Старик понял намек.
— Ты тоже принимаешь меня за сумасшедшего или, по крайней мере, за выжившего из ума… Не отнекивайся, не оправдывайся: я на тебя нисколько не сержусь… Где же тебе знать?
Эти слова, сказанные с такой уверенностью, произвели на Ингольфа сильное впечатление. В самом деле, они нисколько не были похожи на болтовню безумного.
— Грундвиг рассердится, что я украл у него радость… Что же делать! Так сложились обстоятельства… А между тем, по всей справедливости, этот миг должен бы принадлежать ему, потому что он тебя ищет вот уже двадцать лет. Я тоже имею право на долю в этом счастье, потому что жить мне осталось немного… быть может, всего несколько часов.
С этими словами старик достал из выдвинутого ящика в столе медальон с прелестным женским портретом и подал его Ингольфу с вопросом:
— Тебе это знакомо?
С первого же взгляда на портрет Ингольф вздрогнул и побледнел; глаза его увлажнились слезами. Сходство поразило его. Он невольно вскричал;
— Мать! Это, должно быть, моя мать!..
Он все на свете забыл и, схватив портрет, целовал его, обливаясь слезами.
А между тем он не знал своей матери. Ему говорили, что она умерла во время родов, когда он появился на свет.
Ингольф пришел в себя.
— Роковое сходство! — произнес он. — Увы! Это возможно. Я умру, не взглянув на ее черты: у моего отца не сохранилось ни одного ее портрета.
Он вспомнил, что отец его говорил ему:
— Портрета твоей матери у меня нет и не было никогда.
Но в кабинете его висел портрет женщины, которую прислуга называла барыней.
Между тем старик из того же ящика достал золотую печать с яшмовой ручкой и опять, подавая Ингольфу, спросил:
— А это знакомо тебе?
Ингольф внимательно поглядел на печать, потом протер себе глаза, словно разгоняя туман, застилавший их и мешавший ему разглядеть вещь… Потом он опять стал глядеть — и по мере рассматривания рисунка печати руки молодого человека дрожали, губы лепетали непонятные фразы… Неужели это галлюцинация? Он взглянул на старика. У того глаза временами вспыхивали, точно потухающие угли, а рот кривился улыбкой… И сам Ингольф вдруг расхохотался, как сумасшедший.
Вдруг замогильный голос будто приказал:
— Покажи мне свою грудь, Фредерик Бьёрн!
Капитан сделал над собой усилие, чтобы привести в порядок свои мысли и чувства.
«Как! Этот старик знает! — подумал он. — Знает тайну, о которой я никогда никому не говорил!»
Он быстро обнажил свою грудь. На ней, в середине синеватого кружка, глубоко выдавленного на теле, выделялся такого же цвета летящий орел, державший в когтях сердце, а внизу виднелась полоска с изображенным на ней девизом Бьёрнов: Sursum Corda — горе имеет сердца.

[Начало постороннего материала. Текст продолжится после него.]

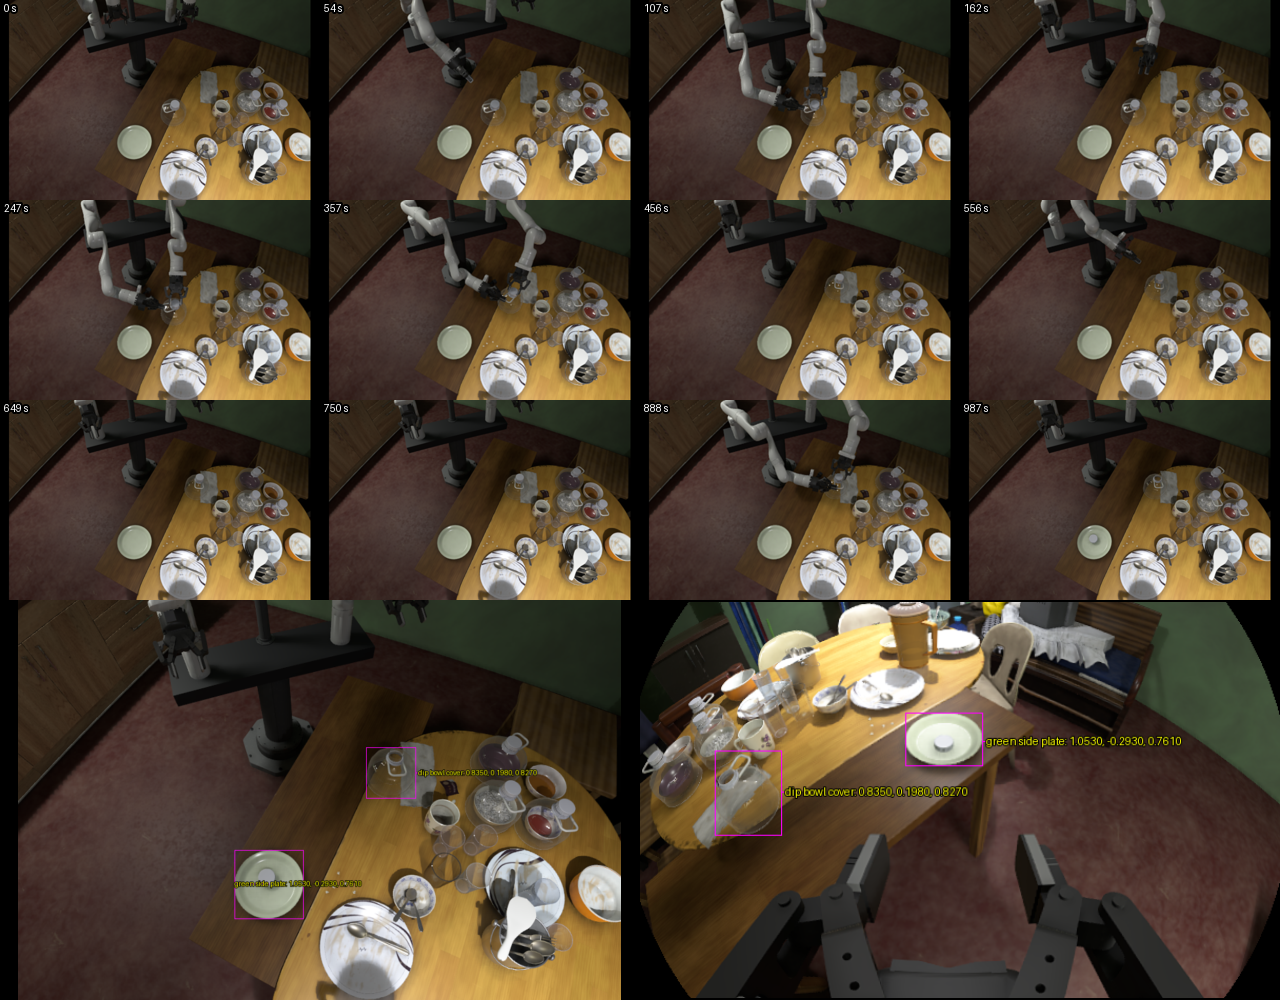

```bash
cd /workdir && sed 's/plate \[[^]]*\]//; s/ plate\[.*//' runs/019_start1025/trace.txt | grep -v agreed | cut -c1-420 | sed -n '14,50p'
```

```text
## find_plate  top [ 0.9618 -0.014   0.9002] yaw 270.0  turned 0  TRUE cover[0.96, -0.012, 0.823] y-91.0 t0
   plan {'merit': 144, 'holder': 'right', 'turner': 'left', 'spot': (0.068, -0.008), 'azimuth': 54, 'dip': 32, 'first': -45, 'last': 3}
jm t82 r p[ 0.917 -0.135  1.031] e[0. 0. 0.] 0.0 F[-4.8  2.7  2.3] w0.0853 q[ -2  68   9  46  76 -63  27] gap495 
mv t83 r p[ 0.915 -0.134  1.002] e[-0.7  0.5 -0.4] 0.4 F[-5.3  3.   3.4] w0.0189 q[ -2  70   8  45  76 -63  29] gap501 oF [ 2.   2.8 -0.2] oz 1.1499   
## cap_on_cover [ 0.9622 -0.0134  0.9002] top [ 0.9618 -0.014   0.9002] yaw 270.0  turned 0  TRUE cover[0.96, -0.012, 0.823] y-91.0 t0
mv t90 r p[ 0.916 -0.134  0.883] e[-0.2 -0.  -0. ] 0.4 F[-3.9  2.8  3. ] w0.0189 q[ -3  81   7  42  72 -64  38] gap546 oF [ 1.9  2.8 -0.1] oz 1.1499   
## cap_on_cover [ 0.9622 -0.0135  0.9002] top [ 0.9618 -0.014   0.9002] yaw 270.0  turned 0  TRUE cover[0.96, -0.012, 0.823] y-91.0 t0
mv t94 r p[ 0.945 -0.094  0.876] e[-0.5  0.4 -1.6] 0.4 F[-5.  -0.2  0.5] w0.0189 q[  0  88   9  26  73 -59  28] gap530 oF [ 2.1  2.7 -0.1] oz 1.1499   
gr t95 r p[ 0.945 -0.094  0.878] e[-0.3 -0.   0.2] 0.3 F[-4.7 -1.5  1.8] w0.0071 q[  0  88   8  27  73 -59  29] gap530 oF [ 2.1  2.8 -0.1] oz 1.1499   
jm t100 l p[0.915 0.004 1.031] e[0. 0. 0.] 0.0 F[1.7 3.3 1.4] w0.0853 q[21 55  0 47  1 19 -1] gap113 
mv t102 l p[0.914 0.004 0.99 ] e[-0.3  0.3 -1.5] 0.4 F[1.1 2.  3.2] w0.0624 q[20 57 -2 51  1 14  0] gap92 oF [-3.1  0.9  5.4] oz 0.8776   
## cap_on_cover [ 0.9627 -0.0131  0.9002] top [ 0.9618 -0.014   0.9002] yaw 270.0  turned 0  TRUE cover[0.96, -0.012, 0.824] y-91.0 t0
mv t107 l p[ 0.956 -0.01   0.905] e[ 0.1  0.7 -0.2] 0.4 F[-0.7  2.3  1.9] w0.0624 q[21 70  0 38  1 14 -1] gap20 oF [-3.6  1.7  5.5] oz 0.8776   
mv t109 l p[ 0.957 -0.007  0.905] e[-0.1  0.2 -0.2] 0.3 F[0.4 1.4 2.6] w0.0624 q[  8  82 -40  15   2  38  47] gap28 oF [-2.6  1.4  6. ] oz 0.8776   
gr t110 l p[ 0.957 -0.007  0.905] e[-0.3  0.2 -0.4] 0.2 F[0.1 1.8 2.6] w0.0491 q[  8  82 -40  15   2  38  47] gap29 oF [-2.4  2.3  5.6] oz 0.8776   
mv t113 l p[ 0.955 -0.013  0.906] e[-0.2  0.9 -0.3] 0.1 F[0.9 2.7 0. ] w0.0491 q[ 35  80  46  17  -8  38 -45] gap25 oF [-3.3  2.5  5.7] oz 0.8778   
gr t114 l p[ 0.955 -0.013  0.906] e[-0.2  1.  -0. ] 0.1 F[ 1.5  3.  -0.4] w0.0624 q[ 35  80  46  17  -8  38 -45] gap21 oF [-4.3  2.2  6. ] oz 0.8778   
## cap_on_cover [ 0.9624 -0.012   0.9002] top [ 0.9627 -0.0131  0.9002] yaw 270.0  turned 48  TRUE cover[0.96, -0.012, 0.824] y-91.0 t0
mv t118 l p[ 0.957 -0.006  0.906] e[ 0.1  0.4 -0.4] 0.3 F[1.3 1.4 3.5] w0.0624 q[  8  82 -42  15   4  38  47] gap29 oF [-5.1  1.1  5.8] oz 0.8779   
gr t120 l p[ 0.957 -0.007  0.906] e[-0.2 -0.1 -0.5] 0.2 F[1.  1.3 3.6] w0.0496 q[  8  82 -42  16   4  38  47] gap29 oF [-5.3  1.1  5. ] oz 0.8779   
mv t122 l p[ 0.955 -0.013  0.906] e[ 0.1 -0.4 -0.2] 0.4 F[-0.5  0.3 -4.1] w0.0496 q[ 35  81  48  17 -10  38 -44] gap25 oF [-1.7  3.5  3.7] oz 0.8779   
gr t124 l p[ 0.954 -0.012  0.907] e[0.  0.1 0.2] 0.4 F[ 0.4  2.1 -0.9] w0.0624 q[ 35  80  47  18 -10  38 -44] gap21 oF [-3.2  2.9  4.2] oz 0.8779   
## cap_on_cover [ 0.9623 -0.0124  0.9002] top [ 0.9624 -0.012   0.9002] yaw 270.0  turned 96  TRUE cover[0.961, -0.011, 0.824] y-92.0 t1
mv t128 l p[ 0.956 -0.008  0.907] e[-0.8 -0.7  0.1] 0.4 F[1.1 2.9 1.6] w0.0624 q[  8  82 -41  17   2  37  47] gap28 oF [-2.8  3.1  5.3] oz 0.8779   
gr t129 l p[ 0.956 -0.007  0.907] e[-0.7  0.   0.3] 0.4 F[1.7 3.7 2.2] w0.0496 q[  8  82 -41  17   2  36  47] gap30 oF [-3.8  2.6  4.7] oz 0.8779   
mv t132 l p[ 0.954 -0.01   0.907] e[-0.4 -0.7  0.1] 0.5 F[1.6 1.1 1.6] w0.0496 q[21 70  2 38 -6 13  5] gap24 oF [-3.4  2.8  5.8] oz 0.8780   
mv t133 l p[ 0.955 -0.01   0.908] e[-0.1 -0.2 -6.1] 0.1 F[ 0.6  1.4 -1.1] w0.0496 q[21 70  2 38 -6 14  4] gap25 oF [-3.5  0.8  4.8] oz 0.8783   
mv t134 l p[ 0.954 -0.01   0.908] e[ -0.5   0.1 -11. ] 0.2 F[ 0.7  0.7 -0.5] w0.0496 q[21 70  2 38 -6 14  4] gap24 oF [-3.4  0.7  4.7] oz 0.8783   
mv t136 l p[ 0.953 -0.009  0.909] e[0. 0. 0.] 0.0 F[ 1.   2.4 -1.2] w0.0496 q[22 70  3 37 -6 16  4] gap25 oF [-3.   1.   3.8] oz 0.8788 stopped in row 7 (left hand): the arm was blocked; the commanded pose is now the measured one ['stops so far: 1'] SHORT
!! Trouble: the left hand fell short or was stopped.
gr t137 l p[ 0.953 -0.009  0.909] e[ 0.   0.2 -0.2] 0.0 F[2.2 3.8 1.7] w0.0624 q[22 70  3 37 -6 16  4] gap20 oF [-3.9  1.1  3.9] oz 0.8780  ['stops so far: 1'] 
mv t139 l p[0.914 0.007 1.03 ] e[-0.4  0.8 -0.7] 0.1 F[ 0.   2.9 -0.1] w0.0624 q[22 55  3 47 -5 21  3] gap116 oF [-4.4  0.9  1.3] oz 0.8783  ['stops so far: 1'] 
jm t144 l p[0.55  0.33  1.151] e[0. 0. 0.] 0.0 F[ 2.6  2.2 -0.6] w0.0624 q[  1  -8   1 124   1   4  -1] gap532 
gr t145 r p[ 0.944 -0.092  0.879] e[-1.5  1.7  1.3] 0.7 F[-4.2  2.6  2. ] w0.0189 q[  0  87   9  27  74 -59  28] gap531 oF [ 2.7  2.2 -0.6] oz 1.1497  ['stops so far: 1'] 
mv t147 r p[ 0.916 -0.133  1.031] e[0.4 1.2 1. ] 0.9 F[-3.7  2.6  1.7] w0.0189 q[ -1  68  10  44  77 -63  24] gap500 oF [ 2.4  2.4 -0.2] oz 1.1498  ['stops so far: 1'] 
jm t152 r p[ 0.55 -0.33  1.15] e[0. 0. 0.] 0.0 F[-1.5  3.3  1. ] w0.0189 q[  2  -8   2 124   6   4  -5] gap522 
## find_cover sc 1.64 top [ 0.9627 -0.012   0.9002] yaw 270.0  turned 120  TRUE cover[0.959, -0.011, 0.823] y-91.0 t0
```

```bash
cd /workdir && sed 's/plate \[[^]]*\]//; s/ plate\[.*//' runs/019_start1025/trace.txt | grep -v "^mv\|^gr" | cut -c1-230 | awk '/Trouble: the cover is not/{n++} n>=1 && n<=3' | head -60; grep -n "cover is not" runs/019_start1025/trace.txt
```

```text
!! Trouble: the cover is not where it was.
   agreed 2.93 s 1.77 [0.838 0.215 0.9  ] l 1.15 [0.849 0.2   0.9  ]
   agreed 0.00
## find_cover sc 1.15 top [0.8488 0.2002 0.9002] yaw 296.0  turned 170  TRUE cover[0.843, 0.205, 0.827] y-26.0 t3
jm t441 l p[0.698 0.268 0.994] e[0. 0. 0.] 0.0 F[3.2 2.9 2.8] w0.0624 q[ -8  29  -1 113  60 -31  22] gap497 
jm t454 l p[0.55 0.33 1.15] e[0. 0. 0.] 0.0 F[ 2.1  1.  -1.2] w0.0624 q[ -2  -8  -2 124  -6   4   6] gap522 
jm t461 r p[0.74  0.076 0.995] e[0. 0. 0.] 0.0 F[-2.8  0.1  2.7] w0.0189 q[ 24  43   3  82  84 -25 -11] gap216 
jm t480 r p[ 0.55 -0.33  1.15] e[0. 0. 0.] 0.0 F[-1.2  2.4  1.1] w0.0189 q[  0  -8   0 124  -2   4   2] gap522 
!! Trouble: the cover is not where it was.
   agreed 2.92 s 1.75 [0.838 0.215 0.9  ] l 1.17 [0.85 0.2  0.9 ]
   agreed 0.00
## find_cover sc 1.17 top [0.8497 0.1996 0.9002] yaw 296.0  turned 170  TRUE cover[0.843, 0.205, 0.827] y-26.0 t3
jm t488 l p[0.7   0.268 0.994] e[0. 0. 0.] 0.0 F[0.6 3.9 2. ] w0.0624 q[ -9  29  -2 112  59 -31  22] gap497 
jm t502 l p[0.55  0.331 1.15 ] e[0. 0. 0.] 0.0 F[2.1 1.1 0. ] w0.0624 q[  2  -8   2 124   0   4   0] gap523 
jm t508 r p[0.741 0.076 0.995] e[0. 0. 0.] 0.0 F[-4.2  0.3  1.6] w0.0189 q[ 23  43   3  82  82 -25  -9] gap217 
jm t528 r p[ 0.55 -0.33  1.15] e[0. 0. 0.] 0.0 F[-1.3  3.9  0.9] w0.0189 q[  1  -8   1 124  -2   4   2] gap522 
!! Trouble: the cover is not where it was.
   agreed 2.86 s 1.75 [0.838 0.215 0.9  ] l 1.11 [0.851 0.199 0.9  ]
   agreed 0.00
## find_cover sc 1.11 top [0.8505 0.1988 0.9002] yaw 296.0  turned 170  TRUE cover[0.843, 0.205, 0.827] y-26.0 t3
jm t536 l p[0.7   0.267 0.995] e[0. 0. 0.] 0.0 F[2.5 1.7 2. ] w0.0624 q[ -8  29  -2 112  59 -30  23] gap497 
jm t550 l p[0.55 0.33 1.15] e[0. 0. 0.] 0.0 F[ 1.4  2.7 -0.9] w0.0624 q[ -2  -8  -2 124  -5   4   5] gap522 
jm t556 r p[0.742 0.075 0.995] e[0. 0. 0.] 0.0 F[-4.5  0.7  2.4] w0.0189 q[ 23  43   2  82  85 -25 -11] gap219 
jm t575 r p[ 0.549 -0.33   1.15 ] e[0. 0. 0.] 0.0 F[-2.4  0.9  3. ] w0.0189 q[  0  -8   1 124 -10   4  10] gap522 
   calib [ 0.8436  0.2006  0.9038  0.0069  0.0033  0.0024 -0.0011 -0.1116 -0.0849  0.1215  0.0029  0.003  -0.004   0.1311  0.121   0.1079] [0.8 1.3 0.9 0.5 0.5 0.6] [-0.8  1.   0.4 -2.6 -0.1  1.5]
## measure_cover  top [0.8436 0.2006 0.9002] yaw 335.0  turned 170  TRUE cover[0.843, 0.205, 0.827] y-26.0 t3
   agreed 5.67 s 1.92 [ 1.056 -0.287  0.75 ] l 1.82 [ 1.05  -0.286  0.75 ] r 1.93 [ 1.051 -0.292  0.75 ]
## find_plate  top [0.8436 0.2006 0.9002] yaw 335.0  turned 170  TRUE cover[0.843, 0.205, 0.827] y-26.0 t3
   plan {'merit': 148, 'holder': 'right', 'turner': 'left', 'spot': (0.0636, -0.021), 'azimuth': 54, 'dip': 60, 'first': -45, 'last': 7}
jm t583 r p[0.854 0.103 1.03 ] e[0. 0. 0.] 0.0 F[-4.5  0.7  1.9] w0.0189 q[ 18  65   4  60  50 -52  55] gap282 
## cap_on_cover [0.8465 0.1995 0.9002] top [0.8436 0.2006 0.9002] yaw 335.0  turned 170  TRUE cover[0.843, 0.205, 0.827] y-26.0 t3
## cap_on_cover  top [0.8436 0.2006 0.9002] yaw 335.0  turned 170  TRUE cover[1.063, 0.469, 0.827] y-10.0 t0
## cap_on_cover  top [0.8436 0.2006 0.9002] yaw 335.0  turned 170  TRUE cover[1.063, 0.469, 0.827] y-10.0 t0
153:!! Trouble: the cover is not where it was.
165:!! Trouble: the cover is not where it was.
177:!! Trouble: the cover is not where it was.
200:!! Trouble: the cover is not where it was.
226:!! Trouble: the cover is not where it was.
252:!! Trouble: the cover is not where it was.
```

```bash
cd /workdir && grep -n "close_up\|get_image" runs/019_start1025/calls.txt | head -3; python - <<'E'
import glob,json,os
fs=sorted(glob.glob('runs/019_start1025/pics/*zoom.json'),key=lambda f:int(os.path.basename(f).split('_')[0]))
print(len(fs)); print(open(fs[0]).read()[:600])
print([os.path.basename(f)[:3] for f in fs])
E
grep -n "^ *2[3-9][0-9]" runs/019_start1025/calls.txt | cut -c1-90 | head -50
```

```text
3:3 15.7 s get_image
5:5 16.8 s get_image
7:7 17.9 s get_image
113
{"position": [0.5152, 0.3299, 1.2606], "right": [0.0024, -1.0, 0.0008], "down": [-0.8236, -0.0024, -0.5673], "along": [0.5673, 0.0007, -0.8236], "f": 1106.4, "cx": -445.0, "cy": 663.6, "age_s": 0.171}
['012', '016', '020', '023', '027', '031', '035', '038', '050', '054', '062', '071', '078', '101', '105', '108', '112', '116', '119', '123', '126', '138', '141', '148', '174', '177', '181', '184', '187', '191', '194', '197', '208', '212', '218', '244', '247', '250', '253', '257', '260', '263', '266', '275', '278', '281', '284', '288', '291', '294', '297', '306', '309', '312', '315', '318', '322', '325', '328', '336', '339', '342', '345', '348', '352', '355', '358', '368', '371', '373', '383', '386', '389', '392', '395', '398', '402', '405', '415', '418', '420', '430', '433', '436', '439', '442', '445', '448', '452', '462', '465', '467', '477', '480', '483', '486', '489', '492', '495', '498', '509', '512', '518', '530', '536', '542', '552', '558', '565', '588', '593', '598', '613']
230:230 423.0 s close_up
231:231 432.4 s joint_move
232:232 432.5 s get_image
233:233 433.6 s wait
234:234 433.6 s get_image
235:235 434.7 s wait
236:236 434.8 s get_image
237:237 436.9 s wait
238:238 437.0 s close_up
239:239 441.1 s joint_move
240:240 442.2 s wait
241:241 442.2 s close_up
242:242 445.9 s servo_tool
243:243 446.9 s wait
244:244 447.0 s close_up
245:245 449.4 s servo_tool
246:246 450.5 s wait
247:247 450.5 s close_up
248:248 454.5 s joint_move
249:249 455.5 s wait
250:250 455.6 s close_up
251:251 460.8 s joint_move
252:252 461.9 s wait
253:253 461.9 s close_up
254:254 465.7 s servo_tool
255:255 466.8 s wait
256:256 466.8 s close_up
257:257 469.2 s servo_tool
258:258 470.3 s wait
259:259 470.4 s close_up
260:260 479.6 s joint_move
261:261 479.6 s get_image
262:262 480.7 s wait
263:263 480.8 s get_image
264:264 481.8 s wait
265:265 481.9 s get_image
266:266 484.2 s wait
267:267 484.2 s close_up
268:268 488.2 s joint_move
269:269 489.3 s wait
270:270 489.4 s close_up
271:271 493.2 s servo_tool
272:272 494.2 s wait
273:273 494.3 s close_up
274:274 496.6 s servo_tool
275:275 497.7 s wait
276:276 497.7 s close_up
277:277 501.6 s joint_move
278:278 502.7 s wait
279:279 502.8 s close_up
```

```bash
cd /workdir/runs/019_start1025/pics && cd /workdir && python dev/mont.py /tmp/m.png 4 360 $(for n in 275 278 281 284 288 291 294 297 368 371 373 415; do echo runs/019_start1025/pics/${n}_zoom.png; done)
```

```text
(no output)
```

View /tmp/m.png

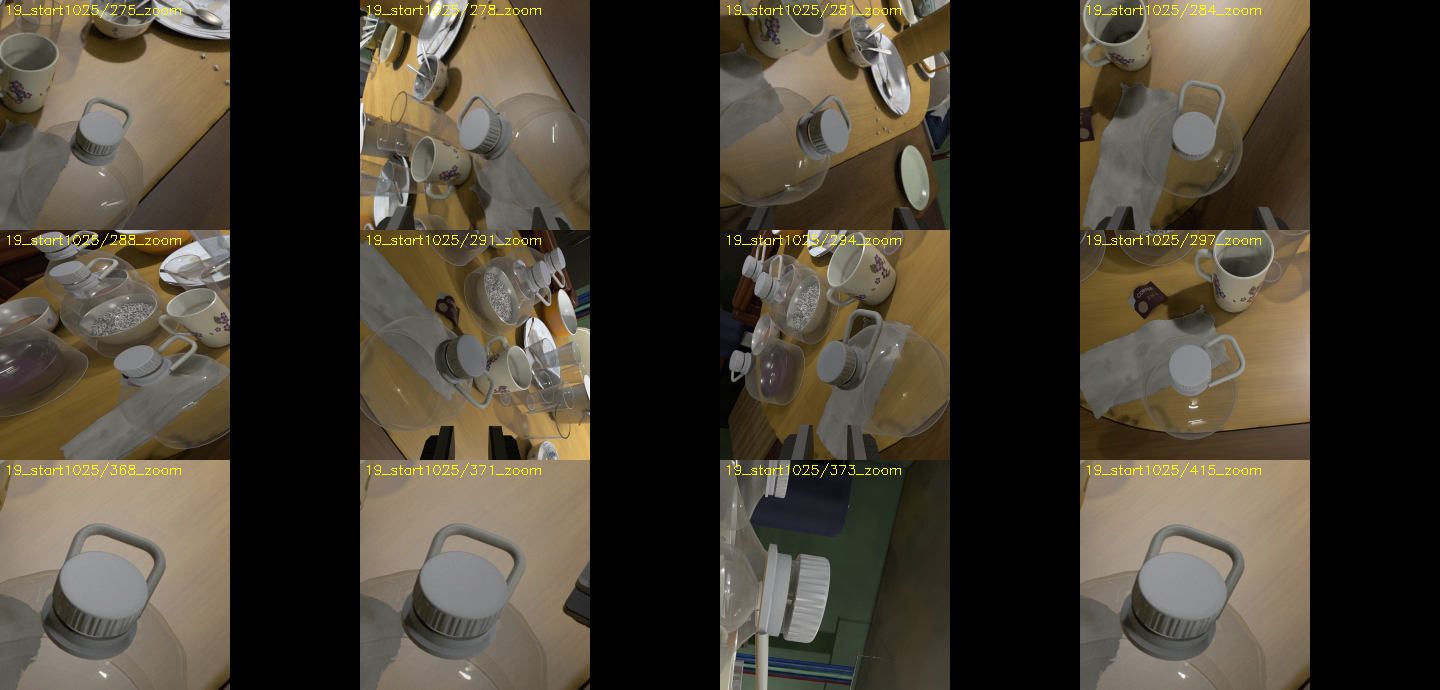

Это было точное воспроизведение рисунка и слов, вырезанных на золотой печати. Когда печать накладывали на Ингольфа, или, правильнее говоря, на Фредерика Бьёрна, то на этот раз не ограничились тем клеймом, которое выжигалось на нем раскаленной печатью, но какой-то артист прорисовал тонкой иглой все детали изображения и натер рисунок порохом, вследствие чего и получился тот синеватый оттенок, который ярко бросался в глаза даже по прошествии стольких лет.
Теперь уже не оставалось никакого сомнения. Ингольф был сын герцога Норландского, старший брат Олафа и Эдмунда, своих спасителей.
Старик поднял голову.
Он, казалось, помолодел лет на двадцать.
— Мы с Грундвигом никогда не отчаивались тебя отыскать, — сказал он молодому человеку. — Мы не верили басне о том, что ты будто бы утонул в фиорде, хотя эту басню изобрел приставленный к тебе сторож.
— Как? Разве тут думали…
— Да, я тебе сейчас это расскажу. Мы были оба еще молоды и полны сил. В следующую после твоей пропажи ночь мы пошли к тому месту фиорда, где ты будто бы утонул, по словам негодяя, который тебя бросил или, быть может, даже продал. Отлив еще не мог унести тогда твоего тела. Целых шесть часов искали мы по всем направлениям и ничего не нашли. Поэтому мы оставались в уверенности, что ты жив и что рано или поздно мы найдем тебя по знаку на твоей груди.
И, указывая пальцем на этот знак, старик прибавил:
— Знаешь ли ты, Фредерик, кто наложил на тебя этот знак?.. Его наложил старый Розевель, то есть я.